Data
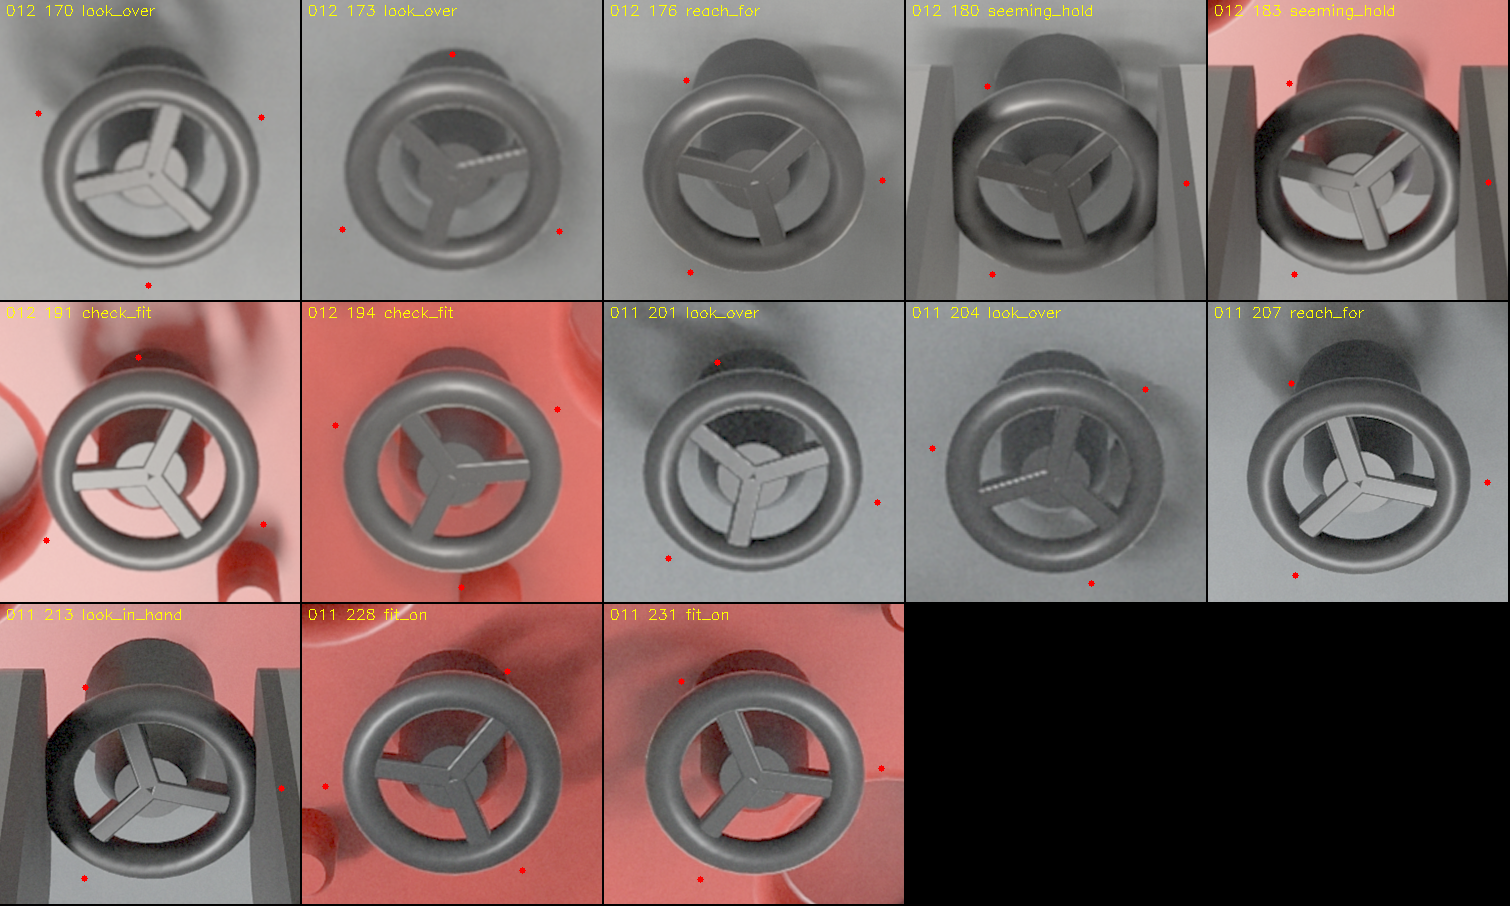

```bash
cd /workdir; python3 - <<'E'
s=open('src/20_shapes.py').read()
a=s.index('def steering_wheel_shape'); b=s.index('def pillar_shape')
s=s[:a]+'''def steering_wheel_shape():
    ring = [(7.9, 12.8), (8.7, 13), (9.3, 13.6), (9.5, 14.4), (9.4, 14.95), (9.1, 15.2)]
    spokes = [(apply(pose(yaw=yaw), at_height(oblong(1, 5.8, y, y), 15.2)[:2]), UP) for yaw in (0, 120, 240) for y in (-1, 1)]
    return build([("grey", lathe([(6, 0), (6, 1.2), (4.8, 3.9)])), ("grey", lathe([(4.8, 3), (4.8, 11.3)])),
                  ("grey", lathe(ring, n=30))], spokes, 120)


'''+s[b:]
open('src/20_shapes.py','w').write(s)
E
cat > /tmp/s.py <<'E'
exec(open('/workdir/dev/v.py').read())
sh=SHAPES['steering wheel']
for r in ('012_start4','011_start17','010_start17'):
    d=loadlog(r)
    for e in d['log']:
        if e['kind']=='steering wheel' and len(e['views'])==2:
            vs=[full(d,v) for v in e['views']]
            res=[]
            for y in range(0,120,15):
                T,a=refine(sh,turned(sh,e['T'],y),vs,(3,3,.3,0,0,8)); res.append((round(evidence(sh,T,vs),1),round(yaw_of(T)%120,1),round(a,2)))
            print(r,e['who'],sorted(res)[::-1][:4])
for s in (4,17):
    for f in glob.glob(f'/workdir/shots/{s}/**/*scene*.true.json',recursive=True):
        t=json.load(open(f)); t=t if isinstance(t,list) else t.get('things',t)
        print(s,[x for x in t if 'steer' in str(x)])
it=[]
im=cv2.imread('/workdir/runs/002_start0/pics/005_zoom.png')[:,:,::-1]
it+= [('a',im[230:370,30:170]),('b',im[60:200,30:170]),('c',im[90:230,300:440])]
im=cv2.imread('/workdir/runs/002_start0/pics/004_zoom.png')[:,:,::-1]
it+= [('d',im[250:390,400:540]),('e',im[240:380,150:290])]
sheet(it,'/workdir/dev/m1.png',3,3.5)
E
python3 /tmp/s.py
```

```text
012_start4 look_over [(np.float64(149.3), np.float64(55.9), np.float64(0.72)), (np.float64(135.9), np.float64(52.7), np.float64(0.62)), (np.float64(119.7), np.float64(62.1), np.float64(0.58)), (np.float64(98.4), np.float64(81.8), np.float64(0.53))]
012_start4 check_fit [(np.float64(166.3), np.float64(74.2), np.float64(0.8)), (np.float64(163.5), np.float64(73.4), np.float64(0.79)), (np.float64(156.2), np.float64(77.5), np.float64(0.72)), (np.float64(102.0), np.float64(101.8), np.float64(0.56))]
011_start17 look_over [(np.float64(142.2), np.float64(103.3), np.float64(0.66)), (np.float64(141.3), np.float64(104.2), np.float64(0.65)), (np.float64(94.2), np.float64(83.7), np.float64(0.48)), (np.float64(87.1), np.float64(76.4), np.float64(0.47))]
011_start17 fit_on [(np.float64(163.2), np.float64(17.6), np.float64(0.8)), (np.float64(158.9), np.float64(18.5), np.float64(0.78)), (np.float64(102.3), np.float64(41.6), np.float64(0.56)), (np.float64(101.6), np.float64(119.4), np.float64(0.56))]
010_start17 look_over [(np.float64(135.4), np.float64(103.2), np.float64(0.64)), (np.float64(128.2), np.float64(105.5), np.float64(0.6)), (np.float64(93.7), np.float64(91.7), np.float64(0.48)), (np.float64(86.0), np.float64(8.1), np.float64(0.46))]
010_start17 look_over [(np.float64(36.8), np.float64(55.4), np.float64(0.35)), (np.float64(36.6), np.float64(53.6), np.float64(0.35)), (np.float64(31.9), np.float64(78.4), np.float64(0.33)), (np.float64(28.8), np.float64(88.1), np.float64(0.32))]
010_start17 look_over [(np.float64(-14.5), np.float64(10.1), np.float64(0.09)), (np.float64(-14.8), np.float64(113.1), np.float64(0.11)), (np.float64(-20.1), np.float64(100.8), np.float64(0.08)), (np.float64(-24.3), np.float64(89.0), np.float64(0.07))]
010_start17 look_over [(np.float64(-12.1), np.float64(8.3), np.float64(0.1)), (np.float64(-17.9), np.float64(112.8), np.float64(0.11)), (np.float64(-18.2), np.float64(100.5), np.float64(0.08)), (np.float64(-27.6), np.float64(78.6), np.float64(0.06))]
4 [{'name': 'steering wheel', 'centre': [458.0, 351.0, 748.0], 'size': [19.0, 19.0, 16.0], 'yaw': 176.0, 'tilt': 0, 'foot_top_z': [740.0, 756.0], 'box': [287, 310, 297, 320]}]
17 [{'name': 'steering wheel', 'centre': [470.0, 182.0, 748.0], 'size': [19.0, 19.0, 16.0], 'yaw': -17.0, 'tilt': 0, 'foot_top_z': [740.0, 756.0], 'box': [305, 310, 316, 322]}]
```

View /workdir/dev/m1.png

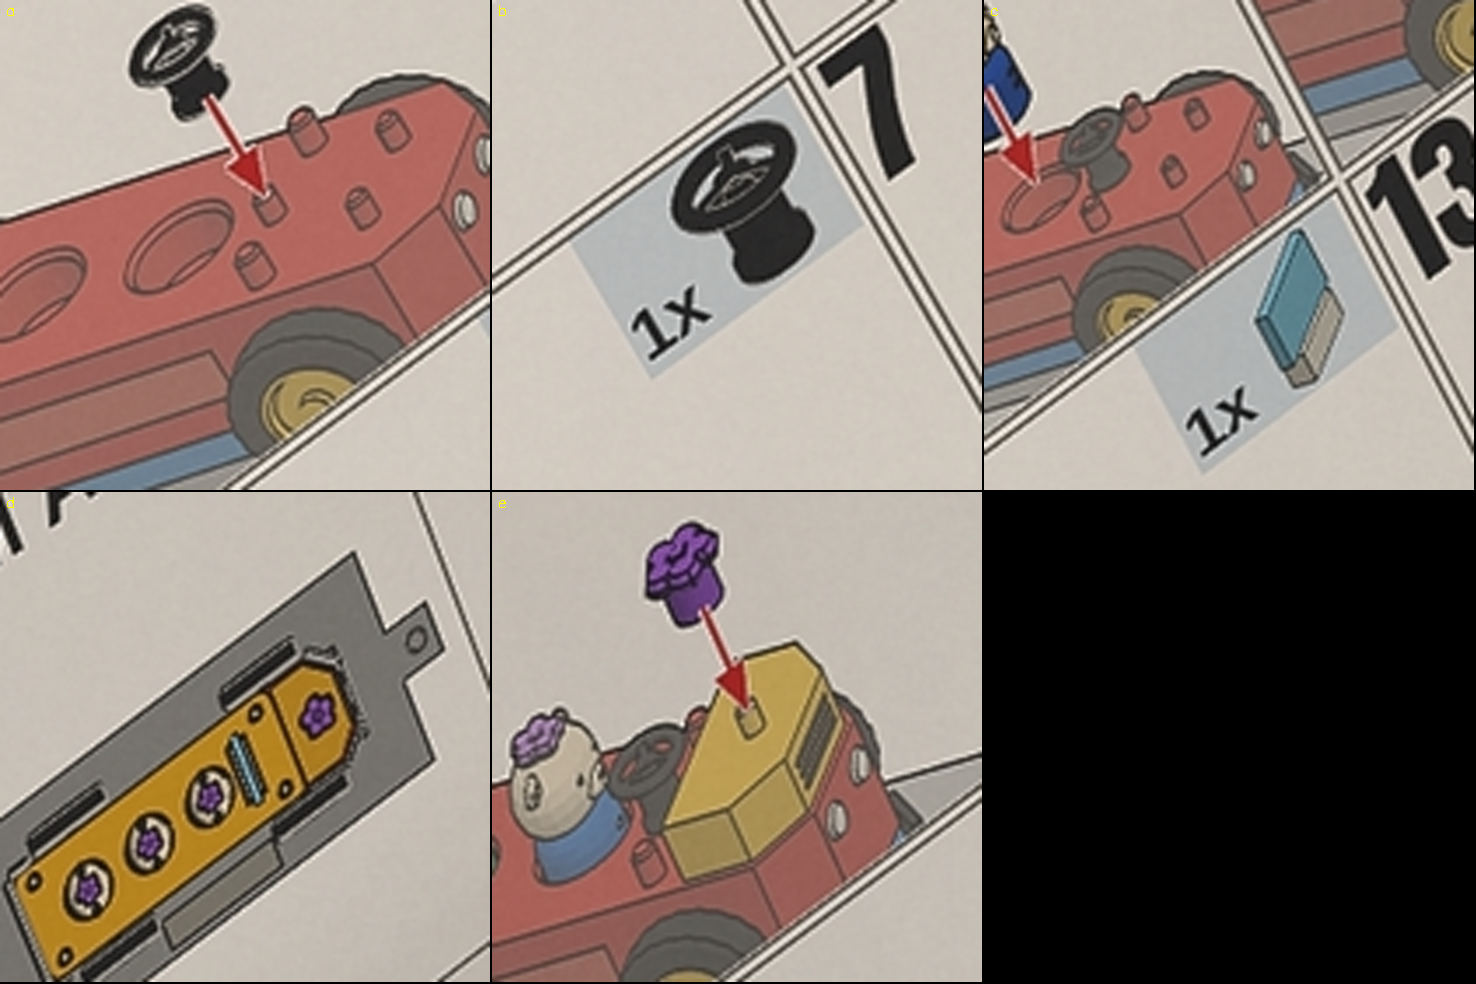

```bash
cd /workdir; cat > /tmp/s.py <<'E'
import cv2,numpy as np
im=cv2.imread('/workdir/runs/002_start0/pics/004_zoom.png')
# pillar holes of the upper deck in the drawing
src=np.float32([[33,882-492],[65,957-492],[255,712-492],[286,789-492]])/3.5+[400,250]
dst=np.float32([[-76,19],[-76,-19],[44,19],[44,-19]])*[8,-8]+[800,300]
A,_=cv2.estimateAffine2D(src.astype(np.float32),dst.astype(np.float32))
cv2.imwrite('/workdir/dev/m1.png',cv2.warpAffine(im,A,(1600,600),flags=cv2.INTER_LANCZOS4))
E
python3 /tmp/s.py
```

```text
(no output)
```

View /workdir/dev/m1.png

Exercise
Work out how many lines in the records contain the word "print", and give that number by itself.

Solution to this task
2